Desde que começou a trabalhar, a comissão já ouviu a Animar - Associação Portuguesa para o Desenvolvimento Local, a EAPN - Rede Europeia Anti-Pobreza em Portugal, a Cáritas Portuguesa, a Cooperativa António Sérgio para a Economia Social, a Confederação das Instituições Sociais, a Confecoop - Confederação Cooperativa Portuguesa, a União das Misericórdias Portuguesas e a União das Mutualidades Portuguesas. Fez uma audição pública. Lançou um questionário. Sempre procurando perceber o que cada um considera que é a pobreza, que políticas e instrumentos há que reforçar, o que há que corrigir, o que há que criar de novo.

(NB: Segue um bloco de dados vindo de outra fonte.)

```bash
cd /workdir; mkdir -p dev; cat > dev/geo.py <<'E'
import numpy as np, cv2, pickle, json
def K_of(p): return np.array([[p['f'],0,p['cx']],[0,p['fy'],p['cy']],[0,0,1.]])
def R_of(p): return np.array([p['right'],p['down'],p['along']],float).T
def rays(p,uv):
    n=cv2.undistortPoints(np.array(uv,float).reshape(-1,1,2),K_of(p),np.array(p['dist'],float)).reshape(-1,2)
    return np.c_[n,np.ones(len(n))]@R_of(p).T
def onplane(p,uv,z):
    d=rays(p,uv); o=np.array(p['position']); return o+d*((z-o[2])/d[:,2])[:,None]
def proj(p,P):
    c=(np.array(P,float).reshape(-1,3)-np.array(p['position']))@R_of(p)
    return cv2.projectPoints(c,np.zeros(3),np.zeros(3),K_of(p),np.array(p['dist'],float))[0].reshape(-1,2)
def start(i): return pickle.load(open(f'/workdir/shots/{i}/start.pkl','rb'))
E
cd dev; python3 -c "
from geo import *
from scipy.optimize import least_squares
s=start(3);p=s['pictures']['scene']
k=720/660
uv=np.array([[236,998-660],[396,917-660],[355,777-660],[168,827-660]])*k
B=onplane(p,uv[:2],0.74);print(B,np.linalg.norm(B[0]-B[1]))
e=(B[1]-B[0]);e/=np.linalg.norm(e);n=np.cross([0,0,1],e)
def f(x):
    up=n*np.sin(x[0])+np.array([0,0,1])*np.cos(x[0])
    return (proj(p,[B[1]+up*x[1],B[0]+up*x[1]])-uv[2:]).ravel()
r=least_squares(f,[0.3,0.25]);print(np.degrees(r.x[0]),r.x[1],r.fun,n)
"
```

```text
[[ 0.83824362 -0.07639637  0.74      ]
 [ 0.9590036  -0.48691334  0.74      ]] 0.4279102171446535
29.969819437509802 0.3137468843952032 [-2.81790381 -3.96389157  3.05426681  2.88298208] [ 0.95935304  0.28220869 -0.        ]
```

“Terá de haver um limite para se pôr alguma coisa cá fora, mas ainda há um conjunto de pessoas que gostaríamos de ouvir”, concede Fernanda Rodrigues. Mesmo depois delineada a estratégia, com metas e indicadores, o processo não deverá ficar fechado. “Gostaríamos de ir recebendo contributos, para ir acertando a intervenção.”
O combate à pobreza não se esgota dos apoios sociais. Da lista de princípios consta, por exemplo, o combate à pobreza energética e às desigualdades salariais, incluindo os “leques salariais excessivos”.